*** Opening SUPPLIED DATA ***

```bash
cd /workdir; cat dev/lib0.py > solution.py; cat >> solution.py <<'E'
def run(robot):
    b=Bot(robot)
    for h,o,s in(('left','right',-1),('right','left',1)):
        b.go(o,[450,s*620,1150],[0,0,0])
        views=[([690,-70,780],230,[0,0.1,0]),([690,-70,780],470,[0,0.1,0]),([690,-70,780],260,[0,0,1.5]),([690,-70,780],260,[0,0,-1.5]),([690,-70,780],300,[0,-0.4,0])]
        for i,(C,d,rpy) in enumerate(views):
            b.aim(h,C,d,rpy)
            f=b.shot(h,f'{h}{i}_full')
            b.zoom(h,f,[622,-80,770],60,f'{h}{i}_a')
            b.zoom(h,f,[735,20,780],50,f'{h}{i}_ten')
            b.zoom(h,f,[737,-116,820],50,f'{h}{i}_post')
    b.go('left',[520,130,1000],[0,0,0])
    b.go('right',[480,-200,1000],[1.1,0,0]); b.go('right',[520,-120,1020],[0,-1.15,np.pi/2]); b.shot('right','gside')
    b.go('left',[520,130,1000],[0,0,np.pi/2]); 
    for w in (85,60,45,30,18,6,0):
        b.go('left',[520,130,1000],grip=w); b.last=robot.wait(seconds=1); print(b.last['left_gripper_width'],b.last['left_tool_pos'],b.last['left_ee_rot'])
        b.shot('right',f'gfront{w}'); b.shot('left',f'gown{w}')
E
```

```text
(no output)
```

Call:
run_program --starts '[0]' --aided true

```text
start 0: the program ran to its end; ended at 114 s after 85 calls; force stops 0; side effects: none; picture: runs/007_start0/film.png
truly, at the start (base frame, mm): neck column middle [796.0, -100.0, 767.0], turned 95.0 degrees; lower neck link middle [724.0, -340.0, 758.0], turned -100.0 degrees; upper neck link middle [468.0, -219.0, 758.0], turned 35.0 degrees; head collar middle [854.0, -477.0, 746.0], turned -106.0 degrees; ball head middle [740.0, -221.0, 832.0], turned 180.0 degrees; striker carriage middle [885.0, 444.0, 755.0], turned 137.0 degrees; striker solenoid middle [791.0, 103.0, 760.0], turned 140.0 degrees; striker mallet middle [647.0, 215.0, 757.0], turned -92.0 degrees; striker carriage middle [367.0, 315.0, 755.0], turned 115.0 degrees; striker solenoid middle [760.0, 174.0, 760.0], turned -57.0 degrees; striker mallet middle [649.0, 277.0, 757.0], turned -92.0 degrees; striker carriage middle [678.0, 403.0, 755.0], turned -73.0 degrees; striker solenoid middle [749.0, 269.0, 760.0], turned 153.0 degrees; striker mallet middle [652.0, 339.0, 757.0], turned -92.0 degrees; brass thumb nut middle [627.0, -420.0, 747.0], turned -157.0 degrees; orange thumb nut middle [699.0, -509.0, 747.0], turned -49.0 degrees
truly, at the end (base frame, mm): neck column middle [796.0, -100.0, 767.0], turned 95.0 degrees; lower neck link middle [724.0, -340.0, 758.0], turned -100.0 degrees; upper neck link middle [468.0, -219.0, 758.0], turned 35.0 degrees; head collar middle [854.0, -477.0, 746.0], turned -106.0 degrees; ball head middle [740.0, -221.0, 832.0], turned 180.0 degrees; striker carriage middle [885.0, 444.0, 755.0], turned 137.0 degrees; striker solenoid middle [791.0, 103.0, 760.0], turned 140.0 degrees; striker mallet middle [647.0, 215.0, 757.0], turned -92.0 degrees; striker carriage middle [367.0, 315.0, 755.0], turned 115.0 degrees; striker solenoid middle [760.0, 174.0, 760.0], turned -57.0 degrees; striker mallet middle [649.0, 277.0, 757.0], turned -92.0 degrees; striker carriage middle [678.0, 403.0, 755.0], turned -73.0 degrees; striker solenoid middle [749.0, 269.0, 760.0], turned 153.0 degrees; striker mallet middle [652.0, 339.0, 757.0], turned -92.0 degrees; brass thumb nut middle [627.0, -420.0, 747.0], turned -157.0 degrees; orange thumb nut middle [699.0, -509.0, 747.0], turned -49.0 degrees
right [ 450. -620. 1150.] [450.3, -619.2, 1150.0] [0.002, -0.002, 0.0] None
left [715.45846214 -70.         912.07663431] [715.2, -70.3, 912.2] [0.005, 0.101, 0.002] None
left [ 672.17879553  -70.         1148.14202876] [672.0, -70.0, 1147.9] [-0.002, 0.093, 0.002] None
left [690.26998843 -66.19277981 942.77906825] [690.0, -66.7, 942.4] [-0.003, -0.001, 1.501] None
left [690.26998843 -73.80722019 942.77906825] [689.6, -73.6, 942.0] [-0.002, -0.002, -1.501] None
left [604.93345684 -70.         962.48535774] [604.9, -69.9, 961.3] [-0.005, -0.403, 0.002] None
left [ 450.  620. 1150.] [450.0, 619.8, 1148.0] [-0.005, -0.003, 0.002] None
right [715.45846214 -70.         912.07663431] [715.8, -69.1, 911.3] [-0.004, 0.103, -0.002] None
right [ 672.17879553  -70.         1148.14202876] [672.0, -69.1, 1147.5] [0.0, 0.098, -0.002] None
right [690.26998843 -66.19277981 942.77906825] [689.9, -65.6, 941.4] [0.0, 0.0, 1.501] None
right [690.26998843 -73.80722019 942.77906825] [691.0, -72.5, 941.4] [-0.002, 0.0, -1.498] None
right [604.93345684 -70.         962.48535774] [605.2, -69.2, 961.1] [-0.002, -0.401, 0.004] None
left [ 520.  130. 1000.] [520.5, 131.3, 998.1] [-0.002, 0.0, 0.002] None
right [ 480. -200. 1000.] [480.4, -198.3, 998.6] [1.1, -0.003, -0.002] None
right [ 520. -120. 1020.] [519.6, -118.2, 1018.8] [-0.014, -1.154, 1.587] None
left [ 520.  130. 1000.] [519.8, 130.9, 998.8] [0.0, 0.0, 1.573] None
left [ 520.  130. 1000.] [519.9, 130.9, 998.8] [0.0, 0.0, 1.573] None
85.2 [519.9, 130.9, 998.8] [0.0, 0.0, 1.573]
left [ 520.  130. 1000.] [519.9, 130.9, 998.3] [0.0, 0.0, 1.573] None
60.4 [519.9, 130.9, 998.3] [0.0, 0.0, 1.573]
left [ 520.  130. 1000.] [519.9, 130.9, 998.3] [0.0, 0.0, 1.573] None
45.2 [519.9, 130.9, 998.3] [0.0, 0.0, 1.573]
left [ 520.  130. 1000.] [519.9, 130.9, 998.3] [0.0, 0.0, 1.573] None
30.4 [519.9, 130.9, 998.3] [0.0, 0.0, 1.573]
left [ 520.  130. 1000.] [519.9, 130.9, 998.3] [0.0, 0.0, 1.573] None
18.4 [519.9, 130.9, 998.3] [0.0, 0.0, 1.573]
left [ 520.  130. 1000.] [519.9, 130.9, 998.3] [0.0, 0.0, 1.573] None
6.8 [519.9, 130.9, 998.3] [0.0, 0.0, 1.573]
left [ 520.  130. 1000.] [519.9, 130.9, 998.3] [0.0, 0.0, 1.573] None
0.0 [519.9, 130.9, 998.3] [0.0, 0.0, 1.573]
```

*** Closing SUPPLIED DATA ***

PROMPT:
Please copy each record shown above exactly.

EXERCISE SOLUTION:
```bash
cd /workdir; cat dev/lib0.py > solution.py; cat >> solution.py <<'E'
def run(robot):
    b=Bot(robot)
    for h,o,s in(('left','right',-1),('right','left',1)):
        b.go(o,[450,s*620,1150],[0,0,0])
        views=[([690,-70,780],230,[0,0.1,0]),([690,-70,780],470,[0,0.1,0]),([690,-70,780],260,[0,0,1.5]),([690,-70,780],260,[0,0,-1.5]),([690,-70,780],300,[0,-0.4,0])]
        for i,(C,d,rpy) in enumerate(views):
            b.aim(h,C,d,rpy)
            f=b.shot(h,f'{h}{i}_full')
            b.zoom(h,f,[622,-80,770],60,f'{h}{i}_a')
            b.zoom(h,f,[735,20,780],50,f'{h}{i}_ten')
            b.zoom(h,f,[737,-116,820],50,f'{h}{i}_post')
    b.go('left',[520,130,1000],[0,0,0])
    b.go('right',[480,-200,1000],[1.1,0,0]); b.go('right',[520,-120,1020],[0,-1.15,np.pi/2]); b.shot('right','gside')
    b.go('left',[520,130,1000],[0,0,np.pi/2]); 
    for w in (85,60,45,30,18,6,0):
        b.go('left',[520,130,1000],grip=w); b.last=robot.wait(seconds=1); print(b.last['left_gripper_width'],b.last['left_tool_pos'],b.last['left_ee_rot'])
        b.shot('right',f'gfront{w}'); b.shot('left',f'gown{w}')
E
```

```text
(no output)
```

Call:
run_program --starts '[0]' --aided true

```text
start 0: the program ran to its end; ended at 114 s after 85 calls; force stops 0; side effects: none; picture: runs/007_start0/film.png
truly, at the start (base frame, mm): neck column middle [796.0, -100.0, 767.0], turned 95.0 degrees; lower neck link middle [724.0, -340.0, 758.0], turned -100.0 degrees; upper neck link middle [468.0, -219.0, 758.0], turned 35.0 degrees; head collar middle [854.0, -477.0, 746.0], turned -106.0 degrees; ball head middle [740.0, -221.0, 832.0], turned 180.0 degrees; striker carriage middle [885.0, 444.0, 755.0], turned 137.0 degrees; striker solenoid middle [791.0, 103.0, 760.0], turned 140.0 degrees; striker mallet middle [647.0, 215.0, 757.0], turned -92.0 degrees; striker carriage middle [367.0, 315.0, 755.0], turned 115.0 degrees; striker solenoid middle [760.0, 174.0, 760.0], turned -57.0 degrees; striker mallet middle [649.0, 277.0, 757.0], turned -92.0 degrees; striker carriage middle [678.0, 403.0, 755.0], turned -73.0 degrees; striker solenoid middle [749.0, 269.0, 760.0], turned 153.0 degrees; striker mallet middle [652.0, 339.0, 757.0], turned -92.0 degrees; brass thumb nut middle [627.0, -420.0, 747.0], turned -157.0 degrees; orange thumb nut middle [699.0, -509.0, 747.0], turned -49.0 degrees
truly, at the end (base frame, mm): neck column middle [796.0, -100.0, 767.0], turned 95.0 degrees; lower neck link middle [724.0, -340.0, 758.0], turned -100.0 degrees; upper neck link middle [468.0, -219.0, 758.0], turned 35.0 degrees; head collar middle [854.0, -477.0, 746.0], turned -106.0 degrees; ball head middle [740.0, -221.0, 832.0], turned 180.0 degrees; striker carriage middle [885.0, 444.0, 755.0], turned 137.0 degrees; striker solenoid middle [791.0, 103.0, 760.0], turned 140.0 degrees; striker mallet middle [647.0, 215.0, 757.0], turned -92.0 degrees; striker carriage middle [367.0, 315.0, 755.0], turned 115.0 degrees; striker solenoid middle [760.0, 174.0, 760.0], turned -57.0 degrees; striker mallet middle [649.0, 277.0, 757.0], turned -92.0 degrees; striker carriage middle [678.0, 403.0, 755.0], turned -73.0 degrees; striker solenoid middle [749.0, 269.0, 760.0], turned 153.0 degrees; striker mallet middle [652.0, 339.0, 757.0], turned -92.0 degrees; brass thumb nut middle [627.0, -420.0, 747.0], turned -157.0 degrees; orange thumb nut middle [699.0, -509.0, 747.0], turned -49.0 degrees
right [ 450. -620. 1150.] [450.3, -619.2, 1150.0] [0.002, -0.002, 0.0] None
left [715.45846214 -70.         912.07663431] [715.2, -70.3, 912.2] [0.005, 0.101, 0.002] None
left [ 672.17879553  -70.         1148.14202876] [672.0, -70.0, 1147.9] [-0.002, 0.093, 0.002] None
left [690.26998843 -66.19277981 942.77906825] [690.0, -66.7, 942.4] [-0.003, -0.001, 1.501] None
left [690.26998843 -73.80722019 942.77906825] [689.6, -73.6, 942.0] [-0.002, -0.002, -1.501] None
left [604.93345684 -70.         962.48535774] [604.9, -69.9, 961.3] [-0.005, -0.403, 0.002] None
left [ 450.  620. 1150.] [450.0, 619.8, 1148.0] [-0.005, -0.003, 0.002] None
right [715.45846214 -70.         912.07663431] [715.8, -69.1, 911.3] [-0.004, 0.103, -0.002] None
right [ 672.17879553  -70.         1148.14202876] [672.0, -69.1, 1147.5] [0.0, 0.098, -0.002] None
right [690.26998843 -66.19277981 942.77906825] [689.9, -65.6, 941.4] [0.0, 0.0, 1.501] None
right [690.26998843 -73.80722019 942.77906825] [691.0, -72.5, 941.4] [-0.002, 0.0, -1.498] None
right [604.93345684 -70.         962.48535774] [605.2, -69.2, 961.1] [-0.002, -0.401, 0.004] None
left [ 520.  130. 1000.] [520.5, 131.3, 998.1] [-0.002, 0.0, 0.002] None
right [ 480. -200. 1000.] [480.4, -198.3, 998.6] [1.1, -0.003, -0.002] None
right [ 520. -120. 1020.] [519.6, -118.2, 1018.8] [-0.014, -1.154, 1.587] None
left [ 520.  130. 1000.] [519.8, 130.9, 998.8] [0.0, 0.0, 1.573] None
left [ 520.  130. 1000.] [519.9, 130.9, 998.8] [0.0, 0.0, 1.573] None
85.2 [519.9, 130.9, 998.8] [0.0, 0.0, 1.573]
left [ 520.  130. 1000.] [519.9, 130.9, 998.3] [0.0, 0.0, 1.573] None
60.4 [519.9, 130.9, 998.3] [0.0, 0.0, 1.573]
left [ 520.  130. 1000.] [519.9, 130.9, 998.3] [0.0, 0.0, 1.573] None
45.2 [519.9, 130.9, 998.3] [0.0, 0.0, 1.573]
left [ 520.  130. 1000.] [519.9, 130.9, 998.3] [0.0, 0.0, 1.573] None
30.4 [519.9, 130.9, 998.3] [0.0, 0.0, 1.573]
left [ 520.  130. 1000.] [519.9, 130.9, 998.3] [0.0, 0.0, 1.573] None
18.4 [519.9, 130.9, 998.3] [0.0, 0.0, 1.573]
left [ 520.  130. 1000.] [519.9, 130.9, 998.3] [0.0, 0.0, 1.573] None
6.8 [519.9, 130.9, 998.3] [0.0, 0.0, 1.573]
left [ 520.  130. 1000.] [519.9, 130.9, 998.3] [0.0, 0.0, 1.573] None
0.0 [519.9, 130.9, 998.3] [0.0, 0.0, 1.573]
```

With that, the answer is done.